Что добрая половина нашей морали включает в себя обязанности, повелительный характер которых в конечном счете объясняется давлением общества на индивида, с этим согласятся без особых колебаний, потому что эти обязанности выполняются повседневно, потому что они имеют четкую и точную формулировку, и нам легко в этом случае, улавливая целиком их видимую часть и продвигаясь к их корням, обнаружить социальное требование, из которого они произошли. Но что остальная часть морали выражает определенное эмоциональное состояние, что здесь уже не давление, а притяжение, с этим многие согласятся с трудом. Причина этого заключается в том, что здесь мы чаще всего не можем найти в глубине себя первоначальную эмоцию. Имеются формулы, которые являются ее остатком и расположились в том, что можно было бы назвать социальным сознанием, по мере того как утверждалась внутренне присущая этой эмоции новая концепция жизни или, точнее, определенная позиция по отношению к ней. Именно потому, что мы оказываемся перед пеплом погасшей эмоции, а движущая сила этой эмоции исходила от заключавшегося в ней огня, оставшиеся формулы были бы обычно неспособны потрясти нашу волю, если бы более древние формулы, выражающие фундаментальные требования социальной жизни, не сообщали им путем заражения нечто от их обязательного характера.
Эти две рядоположенные морали теперь уже кажутся одной, поскольку первая предоставила второй немного своей повелительности, а в обмен получила от нее значение, менее узкосоциальное и более широкое, общечеловеческое. Но стряхнем пепел: мы увидим еще горячие остатки, и в конце концов вспыхнет искра, огонь может вновь разгореться, а если он разгорится, то постепенно распространится повсюду. Я хочу сказать, что правила этой второй морали не действуют изолированно, как правила первой; как только одно из них, перестав быть абстрактным, наполняется значением и обретает силу для действия, другие стремятся к тому же; в конце концов все они соединяются в пылкой эмоции, некогда оставившей их позади себя, и в испытавших ее людях, которые вновь стали живыми. Среди них основатели и реформаторы религий, мистики и святые, безвестные герои нравственной жизни, встреченные нами на жизненном пути и равные в наших глазах величайшим из людей; увлеченные их примером, мы присоединяемся к ним, как к армии завоевателей.
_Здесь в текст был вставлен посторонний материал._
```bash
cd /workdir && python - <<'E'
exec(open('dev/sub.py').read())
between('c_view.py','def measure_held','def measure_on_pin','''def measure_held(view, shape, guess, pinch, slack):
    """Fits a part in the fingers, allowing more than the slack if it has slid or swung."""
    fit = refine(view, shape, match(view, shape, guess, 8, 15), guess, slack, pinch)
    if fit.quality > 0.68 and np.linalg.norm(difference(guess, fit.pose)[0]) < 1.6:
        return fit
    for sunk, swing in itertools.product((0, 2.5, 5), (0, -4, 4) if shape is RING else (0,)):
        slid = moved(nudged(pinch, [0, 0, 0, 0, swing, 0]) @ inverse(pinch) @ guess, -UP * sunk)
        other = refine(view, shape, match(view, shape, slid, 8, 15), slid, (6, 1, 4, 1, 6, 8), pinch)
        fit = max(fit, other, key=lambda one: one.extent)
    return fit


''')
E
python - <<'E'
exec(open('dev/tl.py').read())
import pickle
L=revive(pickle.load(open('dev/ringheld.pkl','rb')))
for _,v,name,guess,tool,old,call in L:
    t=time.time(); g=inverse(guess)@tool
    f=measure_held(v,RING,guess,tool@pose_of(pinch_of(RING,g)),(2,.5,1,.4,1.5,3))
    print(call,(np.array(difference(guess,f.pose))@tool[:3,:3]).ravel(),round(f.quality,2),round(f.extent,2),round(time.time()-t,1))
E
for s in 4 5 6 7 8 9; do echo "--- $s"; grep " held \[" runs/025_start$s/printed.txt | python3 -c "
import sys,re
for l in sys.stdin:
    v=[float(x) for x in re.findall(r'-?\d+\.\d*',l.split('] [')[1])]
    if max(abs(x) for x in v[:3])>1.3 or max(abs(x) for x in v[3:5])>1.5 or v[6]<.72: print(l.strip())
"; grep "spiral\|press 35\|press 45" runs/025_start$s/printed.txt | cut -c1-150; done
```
Это и в самом деле завоеватели; они сломали сопротивление природы и возвысили человечество для новых судеб. Таким образом, когда мы рассеиваем кажимость, чтобы коснуться реальности, когда мы отвлекаемся от единой формы, которую благодаря взаимообменам обе морали приняли в понятийном мышлении и языке, мы находим на двух крайних точках этой единой морали давление и стремление: первое тем совершеннее, чем оно безличнее, чем оно ближе к естественным силам, называемым привычкой и даже инстинктом; второе тем мощнее, чем более явно оно вызывается в нас личностями, чем лучше в наших глазах оно одерживает верх над природой. Правда, если спуститься к истокам самой природы, то мы, возможно, заметим, что это одна и та же сила, которая, будучи замкнута на самой себе, проявляется прямо в уже сложившемся человеческом роде, а затем воздействует косвенно, через посредство исключительных индивидуальностей, чтобы двинуть человечество вперед.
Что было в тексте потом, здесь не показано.